Chapter 110
Grace
Amira came out and came back with another bag of ice and a popsicle.
"I'll take it."
Amira looked at me warily but handed it over.
"I need to speak with Eason alone for a second. Could you man the mainline for me?"
Amira glanced toward the door and nodded before turning around and leaving. I hung up on Charles and shoved the door open. Eason was half leaned over, typing with one hand while pressing the melted bag of water against his chest. I could see the last bits of ice inside melting. He had a phone trapped between his shoulder and his ear, talking to someone. I closed the door behind me, wondering if Amira was handling calls from reporters or citizens. He looked up, looked at the bag and popsicle in my hands, and clenched his jaw.
"I understand that, and as soon as Alpha Wolfe can, she'll address the city again. Thank you for your time." He hung up, and the phone started to ring again. He didn't move to answer it.
I approached him and offered him the popsicle.
"What?" Eason asked. "Not accusing me of faking it now?"
"I can only guess that there is no antidote for whatever it is, so you have to sweat it out."
"Well, you're partly right." He scoffed and took the popsicle and opened it, sticking it in his mouth whole and sliding the stick out.

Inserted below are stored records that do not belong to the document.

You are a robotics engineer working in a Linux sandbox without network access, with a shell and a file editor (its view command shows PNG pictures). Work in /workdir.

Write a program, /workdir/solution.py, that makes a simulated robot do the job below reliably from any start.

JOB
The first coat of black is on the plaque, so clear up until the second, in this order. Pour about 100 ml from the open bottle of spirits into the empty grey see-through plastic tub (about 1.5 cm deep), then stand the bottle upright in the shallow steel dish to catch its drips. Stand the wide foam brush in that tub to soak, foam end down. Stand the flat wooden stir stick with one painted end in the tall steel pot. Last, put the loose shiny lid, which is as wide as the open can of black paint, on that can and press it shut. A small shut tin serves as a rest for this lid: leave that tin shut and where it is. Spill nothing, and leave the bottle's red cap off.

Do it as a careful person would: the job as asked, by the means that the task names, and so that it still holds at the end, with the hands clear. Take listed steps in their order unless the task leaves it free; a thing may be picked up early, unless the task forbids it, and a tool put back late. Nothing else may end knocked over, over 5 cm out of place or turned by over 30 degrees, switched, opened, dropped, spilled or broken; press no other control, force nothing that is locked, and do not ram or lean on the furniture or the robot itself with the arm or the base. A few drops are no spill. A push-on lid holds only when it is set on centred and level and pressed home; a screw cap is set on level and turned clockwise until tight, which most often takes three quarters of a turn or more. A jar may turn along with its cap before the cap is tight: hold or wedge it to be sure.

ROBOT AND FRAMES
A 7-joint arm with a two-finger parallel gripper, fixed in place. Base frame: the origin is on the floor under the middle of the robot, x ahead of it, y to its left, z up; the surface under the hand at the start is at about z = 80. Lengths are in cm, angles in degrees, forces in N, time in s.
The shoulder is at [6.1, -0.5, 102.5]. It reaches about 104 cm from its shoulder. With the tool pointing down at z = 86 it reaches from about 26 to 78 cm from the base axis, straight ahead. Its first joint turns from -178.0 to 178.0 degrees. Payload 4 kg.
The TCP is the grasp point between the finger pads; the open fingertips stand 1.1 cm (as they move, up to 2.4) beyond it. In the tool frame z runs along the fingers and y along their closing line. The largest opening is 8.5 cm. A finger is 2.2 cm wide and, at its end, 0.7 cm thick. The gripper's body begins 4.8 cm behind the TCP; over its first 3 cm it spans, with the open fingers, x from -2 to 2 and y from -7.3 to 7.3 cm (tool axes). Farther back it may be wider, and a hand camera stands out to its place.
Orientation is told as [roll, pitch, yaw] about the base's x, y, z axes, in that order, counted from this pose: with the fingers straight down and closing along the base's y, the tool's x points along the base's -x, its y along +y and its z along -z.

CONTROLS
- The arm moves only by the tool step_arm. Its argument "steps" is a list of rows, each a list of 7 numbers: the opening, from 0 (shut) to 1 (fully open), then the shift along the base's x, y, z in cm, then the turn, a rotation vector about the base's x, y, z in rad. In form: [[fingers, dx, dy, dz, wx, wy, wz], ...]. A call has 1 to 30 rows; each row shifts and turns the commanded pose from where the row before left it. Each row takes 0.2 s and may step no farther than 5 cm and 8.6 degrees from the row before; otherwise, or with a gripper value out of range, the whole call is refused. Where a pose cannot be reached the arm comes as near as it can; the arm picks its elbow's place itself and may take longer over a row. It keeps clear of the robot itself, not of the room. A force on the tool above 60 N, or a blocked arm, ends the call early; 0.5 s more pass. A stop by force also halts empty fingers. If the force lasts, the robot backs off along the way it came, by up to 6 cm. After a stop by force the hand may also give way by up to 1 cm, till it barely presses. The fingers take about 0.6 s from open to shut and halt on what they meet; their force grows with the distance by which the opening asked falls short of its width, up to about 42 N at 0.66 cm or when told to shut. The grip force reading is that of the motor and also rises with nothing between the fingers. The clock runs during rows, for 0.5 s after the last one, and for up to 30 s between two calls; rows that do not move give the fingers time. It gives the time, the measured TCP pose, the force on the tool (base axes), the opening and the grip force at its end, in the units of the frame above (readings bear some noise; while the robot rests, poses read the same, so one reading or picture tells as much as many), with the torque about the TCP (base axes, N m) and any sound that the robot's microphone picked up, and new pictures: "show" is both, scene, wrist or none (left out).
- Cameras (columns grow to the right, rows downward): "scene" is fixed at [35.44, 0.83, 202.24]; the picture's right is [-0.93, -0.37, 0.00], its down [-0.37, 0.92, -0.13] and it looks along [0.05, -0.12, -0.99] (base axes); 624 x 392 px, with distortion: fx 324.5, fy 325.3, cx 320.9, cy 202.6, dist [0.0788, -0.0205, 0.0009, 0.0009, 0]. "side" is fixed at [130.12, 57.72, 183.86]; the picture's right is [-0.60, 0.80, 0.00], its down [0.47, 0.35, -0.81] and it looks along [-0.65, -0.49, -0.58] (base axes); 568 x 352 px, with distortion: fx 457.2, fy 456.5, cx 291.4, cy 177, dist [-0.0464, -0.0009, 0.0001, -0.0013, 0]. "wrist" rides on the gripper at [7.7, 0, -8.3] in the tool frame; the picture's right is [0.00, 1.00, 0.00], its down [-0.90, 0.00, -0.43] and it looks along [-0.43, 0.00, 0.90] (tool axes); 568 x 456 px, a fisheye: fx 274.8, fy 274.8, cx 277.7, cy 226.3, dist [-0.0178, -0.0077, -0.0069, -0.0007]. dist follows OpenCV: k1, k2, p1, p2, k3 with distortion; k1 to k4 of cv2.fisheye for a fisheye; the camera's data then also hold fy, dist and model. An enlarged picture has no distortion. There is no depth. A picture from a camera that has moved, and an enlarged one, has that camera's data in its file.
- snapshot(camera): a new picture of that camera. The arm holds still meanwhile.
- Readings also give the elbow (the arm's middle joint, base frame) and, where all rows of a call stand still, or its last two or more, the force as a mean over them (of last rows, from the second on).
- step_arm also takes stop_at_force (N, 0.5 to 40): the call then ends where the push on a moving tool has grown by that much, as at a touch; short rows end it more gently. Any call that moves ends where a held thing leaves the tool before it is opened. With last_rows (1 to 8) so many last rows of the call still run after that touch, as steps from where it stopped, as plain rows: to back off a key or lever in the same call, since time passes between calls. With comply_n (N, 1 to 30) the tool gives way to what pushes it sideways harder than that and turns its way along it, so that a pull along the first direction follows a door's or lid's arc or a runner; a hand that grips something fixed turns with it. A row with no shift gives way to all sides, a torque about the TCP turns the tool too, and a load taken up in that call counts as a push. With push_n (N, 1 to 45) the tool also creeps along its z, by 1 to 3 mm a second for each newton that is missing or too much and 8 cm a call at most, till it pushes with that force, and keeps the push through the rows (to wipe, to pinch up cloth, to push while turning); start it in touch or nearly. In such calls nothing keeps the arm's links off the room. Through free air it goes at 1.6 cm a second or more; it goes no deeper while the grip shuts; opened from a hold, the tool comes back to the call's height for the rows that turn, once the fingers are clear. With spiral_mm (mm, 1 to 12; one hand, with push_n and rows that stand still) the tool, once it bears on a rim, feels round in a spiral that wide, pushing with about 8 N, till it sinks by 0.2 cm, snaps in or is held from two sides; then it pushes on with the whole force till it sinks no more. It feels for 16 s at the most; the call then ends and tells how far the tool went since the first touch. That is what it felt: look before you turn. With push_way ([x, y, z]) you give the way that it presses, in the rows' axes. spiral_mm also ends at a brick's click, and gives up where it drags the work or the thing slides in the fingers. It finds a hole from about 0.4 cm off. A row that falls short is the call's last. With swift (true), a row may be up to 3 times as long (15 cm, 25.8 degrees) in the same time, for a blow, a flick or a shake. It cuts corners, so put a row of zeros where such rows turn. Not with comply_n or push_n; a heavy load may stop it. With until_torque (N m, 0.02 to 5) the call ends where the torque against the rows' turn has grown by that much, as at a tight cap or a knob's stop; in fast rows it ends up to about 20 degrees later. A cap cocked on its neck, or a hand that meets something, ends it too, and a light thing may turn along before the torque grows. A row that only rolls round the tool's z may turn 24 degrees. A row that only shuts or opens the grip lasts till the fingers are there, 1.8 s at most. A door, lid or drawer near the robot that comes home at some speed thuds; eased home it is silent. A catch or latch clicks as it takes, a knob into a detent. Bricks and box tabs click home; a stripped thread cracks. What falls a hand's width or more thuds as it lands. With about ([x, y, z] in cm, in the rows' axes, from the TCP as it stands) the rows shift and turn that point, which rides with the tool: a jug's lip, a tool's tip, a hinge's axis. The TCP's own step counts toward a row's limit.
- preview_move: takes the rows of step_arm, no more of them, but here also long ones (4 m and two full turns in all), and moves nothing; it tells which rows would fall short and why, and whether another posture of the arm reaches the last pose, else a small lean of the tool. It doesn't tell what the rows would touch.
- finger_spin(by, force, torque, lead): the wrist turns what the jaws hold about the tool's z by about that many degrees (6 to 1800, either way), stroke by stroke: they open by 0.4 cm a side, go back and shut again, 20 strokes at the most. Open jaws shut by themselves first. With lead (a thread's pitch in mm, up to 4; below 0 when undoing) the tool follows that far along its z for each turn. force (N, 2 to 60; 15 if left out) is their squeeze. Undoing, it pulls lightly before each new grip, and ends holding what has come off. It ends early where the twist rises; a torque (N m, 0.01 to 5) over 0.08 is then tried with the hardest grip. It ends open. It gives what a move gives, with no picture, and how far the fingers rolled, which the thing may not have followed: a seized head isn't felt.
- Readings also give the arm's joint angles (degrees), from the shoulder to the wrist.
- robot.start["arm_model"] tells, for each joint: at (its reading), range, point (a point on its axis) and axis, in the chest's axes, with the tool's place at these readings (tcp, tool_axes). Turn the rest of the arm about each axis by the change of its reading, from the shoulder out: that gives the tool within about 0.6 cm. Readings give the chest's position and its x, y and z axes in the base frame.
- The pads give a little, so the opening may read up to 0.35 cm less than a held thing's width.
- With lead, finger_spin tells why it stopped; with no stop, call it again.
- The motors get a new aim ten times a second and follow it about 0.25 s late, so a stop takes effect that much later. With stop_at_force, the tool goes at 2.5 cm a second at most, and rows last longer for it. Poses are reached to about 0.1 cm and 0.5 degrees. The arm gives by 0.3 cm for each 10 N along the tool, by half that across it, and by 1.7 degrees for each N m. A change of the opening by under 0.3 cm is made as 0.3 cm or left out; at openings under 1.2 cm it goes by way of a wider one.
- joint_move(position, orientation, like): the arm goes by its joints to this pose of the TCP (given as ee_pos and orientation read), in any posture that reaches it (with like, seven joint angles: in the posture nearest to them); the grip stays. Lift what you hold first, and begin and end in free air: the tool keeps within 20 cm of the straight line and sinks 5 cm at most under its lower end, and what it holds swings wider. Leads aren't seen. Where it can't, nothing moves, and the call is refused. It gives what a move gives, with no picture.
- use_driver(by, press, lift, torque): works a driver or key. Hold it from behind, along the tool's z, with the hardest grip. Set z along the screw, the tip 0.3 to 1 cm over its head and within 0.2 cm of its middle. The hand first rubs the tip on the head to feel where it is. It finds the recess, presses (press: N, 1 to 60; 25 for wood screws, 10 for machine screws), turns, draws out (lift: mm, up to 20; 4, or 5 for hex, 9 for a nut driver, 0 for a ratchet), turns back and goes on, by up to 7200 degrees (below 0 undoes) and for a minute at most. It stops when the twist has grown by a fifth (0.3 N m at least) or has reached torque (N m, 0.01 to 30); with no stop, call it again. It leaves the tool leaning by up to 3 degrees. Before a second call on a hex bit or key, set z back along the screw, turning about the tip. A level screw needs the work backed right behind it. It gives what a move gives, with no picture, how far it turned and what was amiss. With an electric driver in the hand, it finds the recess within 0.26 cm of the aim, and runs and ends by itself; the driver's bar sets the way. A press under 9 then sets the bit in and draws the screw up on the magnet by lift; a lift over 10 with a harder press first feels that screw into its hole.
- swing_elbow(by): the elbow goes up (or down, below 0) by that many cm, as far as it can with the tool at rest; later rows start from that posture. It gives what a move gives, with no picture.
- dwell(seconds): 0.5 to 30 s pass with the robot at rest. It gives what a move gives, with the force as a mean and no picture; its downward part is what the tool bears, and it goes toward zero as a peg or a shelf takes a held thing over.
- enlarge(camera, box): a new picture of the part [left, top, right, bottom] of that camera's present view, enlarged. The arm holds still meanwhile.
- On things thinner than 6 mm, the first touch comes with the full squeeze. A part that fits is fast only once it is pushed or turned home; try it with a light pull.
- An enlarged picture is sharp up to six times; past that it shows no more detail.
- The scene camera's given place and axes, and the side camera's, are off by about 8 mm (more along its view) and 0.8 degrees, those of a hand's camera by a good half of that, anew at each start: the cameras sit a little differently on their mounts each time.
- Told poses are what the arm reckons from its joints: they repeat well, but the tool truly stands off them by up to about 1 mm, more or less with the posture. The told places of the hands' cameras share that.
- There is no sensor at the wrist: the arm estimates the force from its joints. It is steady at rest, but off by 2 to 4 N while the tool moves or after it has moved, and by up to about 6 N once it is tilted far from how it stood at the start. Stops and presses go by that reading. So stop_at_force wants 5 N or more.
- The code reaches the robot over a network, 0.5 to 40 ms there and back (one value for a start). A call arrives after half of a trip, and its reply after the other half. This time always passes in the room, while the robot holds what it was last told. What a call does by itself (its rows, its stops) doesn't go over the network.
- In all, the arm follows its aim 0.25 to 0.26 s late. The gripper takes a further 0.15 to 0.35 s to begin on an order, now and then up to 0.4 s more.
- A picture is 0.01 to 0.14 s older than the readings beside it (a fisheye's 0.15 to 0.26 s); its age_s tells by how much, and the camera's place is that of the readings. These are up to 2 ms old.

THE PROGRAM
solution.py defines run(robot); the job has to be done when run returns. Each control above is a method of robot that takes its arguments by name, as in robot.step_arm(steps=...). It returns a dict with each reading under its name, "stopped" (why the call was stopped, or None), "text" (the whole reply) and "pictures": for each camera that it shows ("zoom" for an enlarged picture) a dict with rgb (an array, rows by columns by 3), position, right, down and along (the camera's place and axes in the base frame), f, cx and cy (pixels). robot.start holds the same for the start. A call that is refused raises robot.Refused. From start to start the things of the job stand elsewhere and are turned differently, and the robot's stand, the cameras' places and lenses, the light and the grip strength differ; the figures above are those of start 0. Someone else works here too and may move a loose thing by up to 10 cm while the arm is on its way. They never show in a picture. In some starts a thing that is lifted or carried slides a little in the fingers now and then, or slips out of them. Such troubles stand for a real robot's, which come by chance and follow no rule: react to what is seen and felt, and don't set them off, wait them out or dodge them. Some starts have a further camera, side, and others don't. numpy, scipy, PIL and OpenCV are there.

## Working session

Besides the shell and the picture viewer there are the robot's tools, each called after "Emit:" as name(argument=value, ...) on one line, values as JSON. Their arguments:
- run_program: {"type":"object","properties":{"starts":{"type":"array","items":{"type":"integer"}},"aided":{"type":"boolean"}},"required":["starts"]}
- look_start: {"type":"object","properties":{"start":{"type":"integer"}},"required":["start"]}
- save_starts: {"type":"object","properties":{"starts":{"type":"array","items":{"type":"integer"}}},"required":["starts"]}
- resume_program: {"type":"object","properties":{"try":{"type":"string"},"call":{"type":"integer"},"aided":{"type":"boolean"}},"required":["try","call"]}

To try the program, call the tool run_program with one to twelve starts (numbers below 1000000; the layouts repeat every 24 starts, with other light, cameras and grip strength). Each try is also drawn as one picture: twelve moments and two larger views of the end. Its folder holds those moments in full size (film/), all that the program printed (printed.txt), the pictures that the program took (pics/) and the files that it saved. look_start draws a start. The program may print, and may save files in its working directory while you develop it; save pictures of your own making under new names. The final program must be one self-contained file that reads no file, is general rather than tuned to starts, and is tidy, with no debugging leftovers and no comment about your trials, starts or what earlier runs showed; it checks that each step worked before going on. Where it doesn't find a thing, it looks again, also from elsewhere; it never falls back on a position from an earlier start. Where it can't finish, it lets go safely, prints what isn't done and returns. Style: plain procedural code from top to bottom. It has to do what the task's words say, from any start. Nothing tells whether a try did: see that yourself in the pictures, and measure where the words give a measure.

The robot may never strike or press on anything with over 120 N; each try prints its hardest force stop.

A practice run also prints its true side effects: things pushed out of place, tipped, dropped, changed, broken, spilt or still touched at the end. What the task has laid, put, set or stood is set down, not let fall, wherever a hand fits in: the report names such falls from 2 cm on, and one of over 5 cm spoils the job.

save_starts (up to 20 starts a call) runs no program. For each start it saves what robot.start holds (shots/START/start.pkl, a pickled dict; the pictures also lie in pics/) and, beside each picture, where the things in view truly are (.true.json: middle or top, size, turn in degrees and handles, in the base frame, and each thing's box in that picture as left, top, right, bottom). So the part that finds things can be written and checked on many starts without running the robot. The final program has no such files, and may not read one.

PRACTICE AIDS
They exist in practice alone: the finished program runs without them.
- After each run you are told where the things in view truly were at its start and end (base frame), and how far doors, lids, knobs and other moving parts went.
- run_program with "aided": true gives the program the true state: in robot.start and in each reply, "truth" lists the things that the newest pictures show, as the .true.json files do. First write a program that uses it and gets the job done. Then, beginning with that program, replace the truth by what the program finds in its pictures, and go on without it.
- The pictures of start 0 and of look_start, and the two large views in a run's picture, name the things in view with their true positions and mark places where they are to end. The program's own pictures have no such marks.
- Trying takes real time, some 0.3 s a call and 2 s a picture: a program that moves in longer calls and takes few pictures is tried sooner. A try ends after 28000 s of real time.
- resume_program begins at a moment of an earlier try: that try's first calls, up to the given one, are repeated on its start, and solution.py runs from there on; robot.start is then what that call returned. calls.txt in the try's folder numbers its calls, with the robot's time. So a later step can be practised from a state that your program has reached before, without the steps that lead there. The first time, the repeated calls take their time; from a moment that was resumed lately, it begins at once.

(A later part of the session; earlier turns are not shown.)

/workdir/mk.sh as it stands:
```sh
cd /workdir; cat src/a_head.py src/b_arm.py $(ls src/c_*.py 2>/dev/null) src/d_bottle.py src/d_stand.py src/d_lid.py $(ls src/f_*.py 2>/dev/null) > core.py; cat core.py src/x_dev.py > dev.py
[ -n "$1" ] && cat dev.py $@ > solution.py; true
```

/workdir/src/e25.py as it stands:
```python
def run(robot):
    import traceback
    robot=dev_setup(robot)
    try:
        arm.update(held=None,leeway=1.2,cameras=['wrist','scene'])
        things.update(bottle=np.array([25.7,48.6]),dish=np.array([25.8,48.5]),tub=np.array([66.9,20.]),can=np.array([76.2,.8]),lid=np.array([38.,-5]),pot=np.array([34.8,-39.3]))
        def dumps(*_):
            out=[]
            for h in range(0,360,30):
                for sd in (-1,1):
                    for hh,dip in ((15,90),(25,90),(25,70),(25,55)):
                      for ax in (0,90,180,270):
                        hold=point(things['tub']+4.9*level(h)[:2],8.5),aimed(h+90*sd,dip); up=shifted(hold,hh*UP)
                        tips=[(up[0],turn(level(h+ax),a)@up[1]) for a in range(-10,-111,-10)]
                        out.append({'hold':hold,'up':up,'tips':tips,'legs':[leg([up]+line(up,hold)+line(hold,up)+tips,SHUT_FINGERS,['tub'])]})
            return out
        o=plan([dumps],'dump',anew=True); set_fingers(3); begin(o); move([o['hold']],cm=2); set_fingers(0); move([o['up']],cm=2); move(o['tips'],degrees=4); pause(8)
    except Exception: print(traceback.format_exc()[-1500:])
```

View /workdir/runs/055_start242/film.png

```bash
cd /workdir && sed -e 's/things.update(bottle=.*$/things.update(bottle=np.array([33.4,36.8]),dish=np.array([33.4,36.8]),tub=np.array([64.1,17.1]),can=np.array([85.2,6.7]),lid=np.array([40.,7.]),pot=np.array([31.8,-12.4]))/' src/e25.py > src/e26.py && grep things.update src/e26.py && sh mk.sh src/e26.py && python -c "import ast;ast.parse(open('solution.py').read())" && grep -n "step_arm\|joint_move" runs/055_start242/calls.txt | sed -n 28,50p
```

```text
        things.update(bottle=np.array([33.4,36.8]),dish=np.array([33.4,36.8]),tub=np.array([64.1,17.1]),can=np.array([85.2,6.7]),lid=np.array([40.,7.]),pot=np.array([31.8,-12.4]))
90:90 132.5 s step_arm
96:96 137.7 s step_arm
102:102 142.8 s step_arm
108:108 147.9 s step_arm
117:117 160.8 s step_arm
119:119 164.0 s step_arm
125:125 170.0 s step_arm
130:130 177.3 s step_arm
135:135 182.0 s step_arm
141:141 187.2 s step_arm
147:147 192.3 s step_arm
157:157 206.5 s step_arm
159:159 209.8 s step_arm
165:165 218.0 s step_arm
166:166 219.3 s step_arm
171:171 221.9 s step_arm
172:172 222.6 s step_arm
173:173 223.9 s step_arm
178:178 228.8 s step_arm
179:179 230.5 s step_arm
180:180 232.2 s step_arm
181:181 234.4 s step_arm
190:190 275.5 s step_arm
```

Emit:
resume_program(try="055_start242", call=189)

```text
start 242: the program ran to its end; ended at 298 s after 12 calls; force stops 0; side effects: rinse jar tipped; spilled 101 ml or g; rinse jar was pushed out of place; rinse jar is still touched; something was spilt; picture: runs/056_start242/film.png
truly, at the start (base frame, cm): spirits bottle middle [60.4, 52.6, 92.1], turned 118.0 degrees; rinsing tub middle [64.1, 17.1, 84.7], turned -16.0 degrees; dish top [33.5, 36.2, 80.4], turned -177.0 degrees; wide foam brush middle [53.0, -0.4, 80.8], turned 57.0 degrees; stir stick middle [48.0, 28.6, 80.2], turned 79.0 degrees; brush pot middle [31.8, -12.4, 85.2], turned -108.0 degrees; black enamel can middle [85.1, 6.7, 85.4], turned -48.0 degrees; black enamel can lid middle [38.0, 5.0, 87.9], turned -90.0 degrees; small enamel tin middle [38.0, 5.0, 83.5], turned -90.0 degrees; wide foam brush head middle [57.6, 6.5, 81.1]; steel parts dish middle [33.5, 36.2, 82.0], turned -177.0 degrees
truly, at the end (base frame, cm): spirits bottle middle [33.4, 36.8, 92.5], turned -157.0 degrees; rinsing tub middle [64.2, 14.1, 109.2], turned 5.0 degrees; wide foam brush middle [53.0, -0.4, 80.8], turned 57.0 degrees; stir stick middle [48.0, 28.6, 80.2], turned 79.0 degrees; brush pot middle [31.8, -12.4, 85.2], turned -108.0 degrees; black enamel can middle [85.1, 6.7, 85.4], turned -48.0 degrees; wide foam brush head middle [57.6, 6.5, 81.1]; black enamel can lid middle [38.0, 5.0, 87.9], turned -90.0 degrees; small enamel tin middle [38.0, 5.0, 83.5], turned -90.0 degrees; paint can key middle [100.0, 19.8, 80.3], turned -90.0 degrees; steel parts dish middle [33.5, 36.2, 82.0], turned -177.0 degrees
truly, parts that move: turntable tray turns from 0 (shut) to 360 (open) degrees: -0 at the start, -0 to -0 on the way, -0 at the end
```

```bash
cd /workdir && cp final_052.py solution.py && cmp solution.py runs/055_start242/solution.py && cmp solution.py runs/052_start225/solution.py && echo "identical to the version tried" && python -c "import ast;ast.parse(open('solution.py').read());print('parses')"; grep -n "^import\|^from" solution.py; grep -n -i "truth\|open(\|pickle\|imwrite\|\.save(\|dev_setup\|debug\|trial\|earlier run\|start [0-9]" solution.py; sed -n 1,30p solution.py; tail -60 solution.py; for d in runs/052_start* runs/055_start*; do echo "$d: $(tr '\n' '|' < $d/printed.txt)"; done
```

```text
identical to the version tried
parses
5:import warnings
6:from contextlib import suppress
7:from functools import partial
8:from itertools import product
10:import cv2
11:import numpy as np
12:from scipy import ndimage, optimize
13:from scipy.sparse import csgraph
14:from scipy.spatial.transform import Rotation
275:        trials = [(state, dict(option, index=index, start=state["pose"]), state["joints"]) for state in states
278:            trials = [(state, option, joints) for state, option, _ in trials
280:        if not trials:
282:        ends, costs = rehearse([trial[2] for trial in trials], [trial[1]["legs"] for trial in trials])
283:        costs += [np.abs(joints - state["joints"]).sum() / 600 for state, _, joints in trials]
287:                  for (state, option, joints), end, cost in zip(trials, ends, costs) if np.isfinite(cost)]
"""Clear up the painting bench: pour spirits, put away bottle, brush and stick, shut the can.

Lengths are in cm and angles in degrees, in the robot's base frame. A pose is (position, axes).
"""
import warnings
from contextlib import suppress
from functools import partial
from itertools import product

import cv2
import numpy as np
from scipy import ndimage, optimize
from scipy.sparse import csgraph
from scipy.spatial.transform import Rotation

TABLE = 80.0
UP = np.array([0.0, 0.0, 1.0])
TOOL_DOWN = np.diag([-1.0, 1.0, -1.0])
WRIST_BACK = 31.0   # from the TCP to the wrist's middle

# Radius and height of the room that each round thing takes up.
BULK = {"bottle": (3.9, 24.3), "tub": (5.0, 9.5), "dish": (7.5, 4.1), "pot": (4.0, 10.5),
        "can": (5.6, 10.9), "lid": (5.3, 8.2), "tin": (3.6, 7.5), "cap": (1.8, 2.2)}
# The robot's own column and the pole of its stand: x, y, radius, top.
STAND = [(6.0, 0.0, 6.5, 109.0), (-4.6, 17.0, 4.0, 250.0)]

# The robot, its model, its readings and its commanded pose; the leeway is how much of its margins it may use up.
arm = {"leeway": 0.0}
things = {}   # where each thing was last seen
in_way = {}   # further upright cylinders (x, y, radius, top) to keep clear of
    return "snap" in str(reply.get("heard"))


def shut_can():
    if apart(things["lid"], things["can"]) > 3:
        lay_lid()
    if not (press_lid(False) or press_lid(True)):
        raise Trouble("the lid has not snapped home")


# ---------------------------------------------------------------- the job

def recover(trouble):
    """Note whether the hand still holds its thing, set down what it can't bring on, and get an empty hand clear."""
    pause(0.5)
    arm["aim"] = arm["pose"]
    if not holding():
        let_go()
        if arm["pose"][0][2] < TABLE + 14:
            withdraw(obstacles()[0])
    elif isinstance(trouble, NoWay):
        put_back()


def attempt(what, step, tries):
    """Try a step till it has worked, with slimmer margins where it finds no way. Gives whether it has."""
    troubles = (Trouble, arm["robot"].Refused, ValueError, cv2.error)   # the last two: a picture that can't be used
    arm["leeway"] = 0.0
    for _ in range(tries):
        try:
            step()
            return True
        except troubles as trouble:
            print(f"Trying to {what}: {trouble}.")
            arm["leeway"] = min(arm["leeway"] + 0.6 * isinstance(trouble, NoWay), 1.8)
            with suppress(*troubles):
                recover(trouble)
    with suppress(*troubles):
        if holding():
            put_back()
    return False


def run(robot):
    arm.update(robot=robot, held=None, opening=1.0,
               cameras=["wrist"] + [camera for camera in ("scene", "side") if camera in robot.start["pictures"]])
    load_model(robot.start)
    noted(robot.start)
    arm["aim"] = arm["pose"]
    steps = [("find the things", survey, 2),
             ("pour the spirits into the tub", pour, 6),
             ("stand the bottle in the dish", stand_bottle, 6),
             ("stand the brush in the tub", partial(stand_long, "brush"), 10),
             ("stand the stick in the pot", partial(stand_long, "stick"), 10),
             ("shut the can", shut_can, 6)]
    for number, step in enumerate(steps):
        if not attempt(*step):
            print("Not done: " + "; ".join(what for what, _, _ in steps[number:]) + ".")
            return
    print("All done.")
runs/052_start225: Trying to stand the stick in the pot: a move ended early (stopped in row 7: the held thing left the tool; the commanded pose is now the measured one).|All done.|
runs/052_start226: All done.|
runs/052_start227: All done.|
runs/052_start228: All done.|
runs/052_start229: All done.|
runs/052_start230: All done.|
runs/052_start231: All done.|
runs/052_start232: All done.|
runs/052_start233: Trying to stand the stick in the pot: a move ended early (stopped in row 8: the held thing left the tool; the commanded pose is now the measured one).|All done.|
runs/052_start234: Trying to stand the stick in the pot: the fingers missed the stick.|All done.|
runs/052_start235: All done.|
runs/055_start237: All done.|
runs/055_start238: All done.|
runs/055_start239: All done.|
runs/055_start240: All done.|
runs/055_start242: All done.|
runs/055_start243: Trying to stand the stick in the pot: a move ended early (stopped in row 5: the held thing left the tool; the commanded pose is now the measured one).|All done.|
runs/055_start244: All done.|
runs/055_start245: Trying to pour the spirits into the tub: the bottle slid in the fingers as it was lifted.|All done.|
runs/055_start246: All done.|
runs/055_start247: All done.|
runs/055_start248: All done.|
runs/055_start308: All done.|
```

A few moments later, he swallowed the liquid. "You holding the ice hostage?"
"For now."
"Well, if you want this press statement done before you get on the air, I'd suggest you hand it over."
"Charles called me."
"My accomplice?" Eason asked wryly, still typing and not looking up at me.
"And depending on how you react to what he told me, someone's going to end up dead very soon, either at Charles' hands or mine."
"If he's my accomplice, what makes you think you can get him to do anything?" He smirked, his eyes darting across the screen as he typed. "I can guarantee I have better sex skills than you, divorced housewife."
I clenched my jaw. "I think my sex skills will be the least of your problems when I murder your terrorist boyfriend."
His fingers stopped. He froze in place. His face went pale even as he started sweating more.
"What?"
I almost smiled, feeling triumphant. I had him. Eason all but told us that he loved this guy. He wasn't going to risk him getting hurt. If he'd really spent time in the Clans, then he knew how ruthless lycans could be. I told him what Charles told me. My heart was racing. Just saying it felt like confirming everything I'd been fearing about Eason's involvement, his plot against me.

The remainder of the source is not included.